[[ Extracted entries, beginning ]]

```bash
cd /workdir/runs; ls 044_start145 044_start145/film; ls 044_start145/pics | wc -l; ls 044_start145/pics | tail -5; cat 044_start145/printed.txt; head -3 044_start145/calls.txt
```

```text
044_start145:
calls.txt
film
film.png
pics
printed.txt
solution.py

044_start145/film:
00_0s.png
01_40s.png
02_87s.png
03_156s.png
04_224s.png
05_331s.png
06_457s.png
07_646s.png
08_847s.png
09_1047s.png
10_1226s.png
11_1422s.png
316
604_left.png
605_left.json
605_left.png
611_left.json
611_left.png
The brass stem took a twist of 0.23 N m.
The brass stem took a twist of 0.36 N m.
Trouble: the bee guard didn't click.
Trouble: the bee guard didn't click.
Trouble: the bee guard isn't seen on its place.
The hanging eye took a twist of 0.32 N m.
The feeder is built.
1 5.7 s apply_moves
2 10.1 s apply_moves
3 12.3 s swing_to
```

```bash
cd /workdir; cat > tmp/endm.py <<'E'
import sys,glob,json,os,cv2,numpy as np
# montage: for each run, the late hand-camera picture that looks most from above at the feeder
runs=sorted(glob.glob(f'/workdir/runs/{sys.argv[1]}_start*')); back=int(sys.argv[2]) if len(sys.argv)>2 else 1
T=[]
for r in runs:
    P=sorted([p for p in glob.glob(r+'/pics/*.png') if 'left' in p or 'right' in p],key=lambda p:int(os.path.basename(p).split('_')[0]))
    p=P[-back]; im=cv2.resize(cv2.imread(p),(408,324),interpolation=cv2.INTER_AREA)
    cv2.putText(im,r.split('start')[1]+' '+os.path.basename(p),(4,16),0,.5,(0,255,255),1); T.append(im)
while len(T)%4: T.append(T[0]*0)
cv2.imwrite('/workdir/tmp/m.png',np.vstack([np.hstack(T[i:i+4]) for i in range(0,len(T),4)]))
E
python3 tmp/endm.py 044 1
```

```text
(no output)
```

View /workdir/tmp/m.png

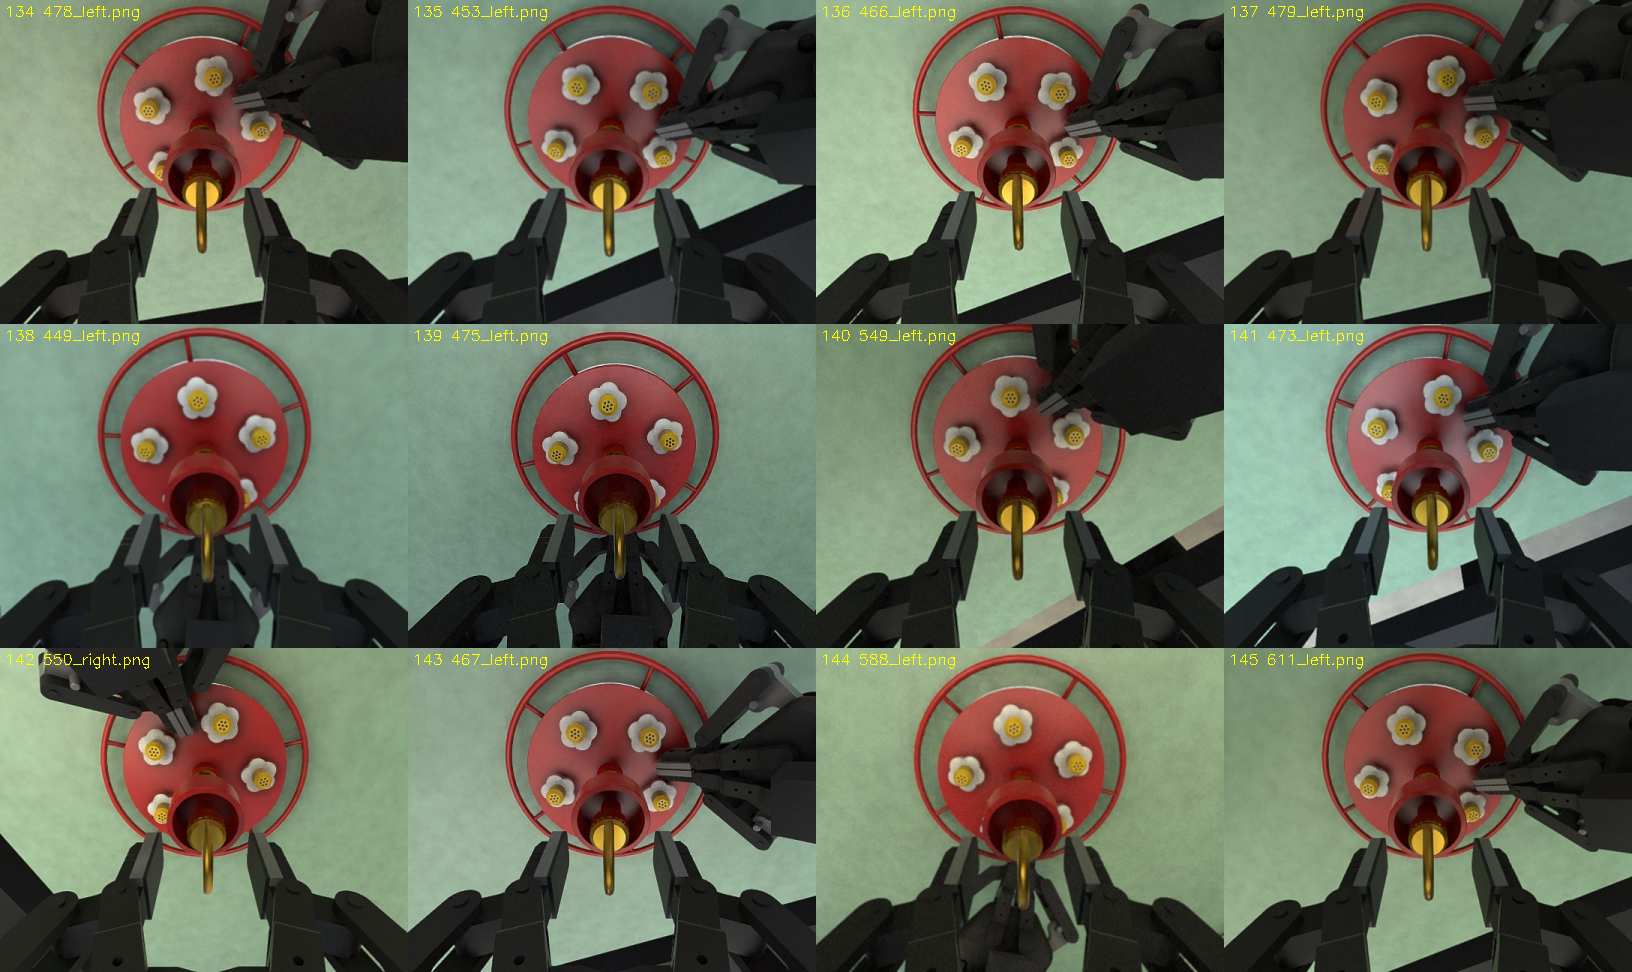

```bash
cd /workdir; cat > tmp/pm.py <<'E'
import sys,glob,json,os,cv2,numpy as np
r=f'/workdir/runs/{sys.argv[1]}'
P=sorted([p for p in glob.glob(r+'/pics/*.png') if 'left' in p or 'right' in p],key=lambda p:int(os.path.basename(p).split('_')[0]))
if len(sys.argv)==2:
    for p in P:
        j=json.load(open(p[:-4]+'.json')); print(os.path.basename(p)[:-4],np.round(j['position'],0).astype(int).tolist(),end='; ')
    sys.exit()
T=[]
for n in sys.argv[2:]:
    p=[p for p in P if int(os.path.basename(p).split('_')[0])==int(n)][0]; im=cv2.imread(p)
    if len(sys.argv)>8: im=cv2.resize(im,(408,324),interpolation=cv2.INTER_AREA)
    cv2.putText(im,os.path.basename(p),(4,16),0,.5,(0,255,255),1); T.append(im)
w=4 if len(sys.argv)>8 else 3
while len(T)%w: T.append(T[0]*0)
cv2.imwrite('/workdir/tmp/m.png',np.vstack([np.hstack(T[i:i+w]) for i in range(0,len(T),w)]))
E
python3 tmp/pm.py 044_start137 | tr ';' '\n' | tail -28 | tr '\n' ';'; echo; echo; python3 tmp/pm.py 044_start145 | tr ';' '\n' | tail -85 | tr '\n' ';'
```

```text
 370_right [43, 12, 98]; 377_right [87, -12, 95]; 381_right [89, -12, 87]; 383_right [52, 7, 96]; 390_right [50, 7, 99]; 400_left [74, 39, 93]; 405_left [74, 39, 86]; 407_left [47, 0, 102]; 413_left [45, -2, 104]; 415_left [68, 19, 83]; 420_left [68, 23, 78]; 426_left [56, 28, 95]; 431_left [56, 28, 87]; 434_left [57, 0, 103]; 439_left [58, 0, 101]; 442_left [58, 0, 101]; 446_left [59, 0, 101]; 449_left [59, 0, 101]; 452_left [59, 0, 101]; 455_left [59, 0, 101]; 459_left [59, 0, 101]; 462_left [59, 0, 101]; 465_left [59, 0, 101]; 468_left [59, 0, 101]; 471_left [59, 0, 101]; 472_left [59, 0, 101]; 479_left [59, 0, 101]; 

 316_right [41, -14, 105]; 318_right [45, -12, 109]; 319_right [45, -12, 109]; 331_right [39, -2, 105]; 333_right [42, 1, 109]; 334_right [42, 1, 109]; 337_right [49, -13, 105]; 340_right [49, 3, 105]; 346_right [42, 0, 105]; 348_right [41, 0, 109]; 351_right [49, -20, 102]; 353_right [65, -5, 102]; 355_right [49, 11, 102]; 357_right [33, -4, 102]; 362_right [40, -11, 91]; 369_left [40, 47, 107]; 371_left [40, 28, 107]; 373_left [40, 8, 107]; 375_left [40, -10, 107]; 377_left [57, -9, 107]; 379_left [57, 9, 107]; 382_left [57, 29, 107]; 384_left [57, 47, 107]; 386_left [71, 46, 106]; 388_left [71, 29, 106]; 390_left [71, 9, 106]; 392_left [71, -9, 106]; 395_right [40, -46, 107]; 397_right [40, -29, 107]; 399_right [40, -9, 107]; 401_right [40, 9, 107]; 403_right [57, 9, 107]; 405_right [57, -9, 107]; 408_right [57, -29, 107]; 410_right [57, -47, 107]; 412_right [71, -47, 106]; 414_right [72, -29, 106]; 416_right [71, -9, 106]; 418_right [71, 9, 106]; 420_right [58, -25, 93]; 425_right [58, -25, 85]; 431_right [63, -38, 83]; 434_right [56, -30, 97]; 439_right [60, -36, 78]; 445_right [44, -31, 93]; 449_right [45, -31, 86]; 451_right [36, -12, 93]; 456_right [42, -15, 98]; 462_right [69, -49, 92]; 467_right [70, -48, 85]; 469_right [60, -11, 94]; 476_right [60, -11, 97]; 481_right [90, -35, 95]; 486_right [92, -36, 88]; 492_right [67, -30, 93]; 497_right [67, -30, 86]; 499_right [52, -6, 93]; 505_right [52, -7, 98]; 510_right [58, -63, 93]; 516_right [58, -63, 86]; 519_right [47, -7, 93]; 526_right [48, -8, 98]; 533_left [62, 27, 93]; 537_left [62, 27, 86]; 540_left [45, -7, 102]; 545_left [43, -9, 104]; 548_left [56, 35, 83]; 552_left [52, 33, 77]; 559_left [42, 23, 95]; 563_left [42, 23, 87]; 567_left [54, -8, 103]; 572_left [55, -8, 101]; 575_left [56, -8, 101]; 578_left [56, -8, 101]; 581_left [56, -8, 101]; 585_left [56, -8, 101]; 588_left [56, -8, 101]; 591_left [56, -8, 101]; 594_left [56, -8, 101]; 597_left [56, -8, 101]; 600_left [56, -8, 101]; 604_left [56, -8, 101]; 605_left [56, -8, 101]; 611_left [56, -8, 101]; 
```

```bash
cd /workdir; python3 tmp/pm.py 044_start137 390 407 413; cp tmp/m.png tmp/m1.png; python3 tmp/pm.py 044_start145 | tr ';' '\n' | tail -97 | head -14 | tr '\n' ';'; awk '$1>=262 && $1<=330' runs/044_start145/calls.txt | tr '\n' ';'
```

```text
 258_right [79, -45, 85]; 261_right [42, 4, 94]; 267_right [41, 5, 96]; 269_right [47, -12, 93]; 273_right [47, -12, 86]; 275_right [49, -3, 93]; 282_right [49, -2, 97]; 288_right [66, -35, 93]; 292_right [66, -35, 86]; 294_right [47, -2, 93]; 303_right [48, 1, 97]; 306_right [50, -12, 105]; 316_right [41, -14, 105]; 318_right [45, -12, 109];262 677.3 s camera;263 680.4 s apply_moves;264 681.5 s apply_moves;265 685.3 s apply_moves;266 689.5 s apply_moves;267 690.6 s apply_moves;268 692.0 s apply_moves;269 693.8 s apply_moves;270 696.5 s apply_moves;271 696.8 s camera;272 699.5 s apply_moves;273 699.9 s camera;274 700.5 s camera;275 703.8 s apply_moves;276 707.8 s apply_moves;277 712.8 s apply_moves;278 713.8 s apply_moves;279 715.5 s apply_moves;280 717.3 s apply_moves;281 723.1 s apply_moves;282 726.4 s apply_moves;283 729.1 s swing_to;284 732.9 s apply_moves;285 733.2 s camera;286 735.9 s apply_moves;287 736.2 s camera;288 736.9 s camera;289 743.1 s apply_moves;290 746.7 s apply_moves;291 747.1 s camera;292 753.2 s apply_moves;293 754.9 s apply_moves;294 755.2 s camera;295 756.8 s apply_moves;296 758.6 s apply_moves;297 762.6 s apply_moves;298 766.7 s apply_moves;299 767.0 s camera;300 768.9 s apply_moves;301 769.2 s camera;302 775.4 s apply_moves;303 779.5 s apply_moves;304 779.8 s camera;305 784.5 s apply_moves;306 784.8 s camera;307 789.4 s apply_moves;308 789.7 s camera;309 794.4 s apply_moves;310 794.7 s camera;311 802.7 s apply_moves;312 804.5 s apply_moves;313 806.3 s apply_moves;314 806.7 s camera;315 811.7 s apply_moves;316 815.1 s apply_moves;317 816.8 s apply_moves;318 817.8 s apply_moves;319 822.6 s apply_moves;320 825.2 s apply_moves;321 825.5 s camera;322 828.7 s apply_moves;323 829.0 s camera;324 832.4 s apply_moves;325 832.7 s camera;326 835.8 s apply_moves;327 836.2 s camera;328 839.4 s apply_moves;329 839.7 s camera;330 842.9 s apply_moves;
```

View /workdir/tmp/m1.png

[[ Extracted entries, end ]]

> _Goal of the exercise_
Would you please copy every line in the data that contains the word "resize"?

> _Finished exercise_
    p=P[-back]; im=cv2.resize(cv2.imread(p),(408,324),interpolation=cv2.INTER_AREA)
    if len(sys.argv)>8: im=cv2.resize(im,(408,324),interpolation=cv2.INTER_AREA)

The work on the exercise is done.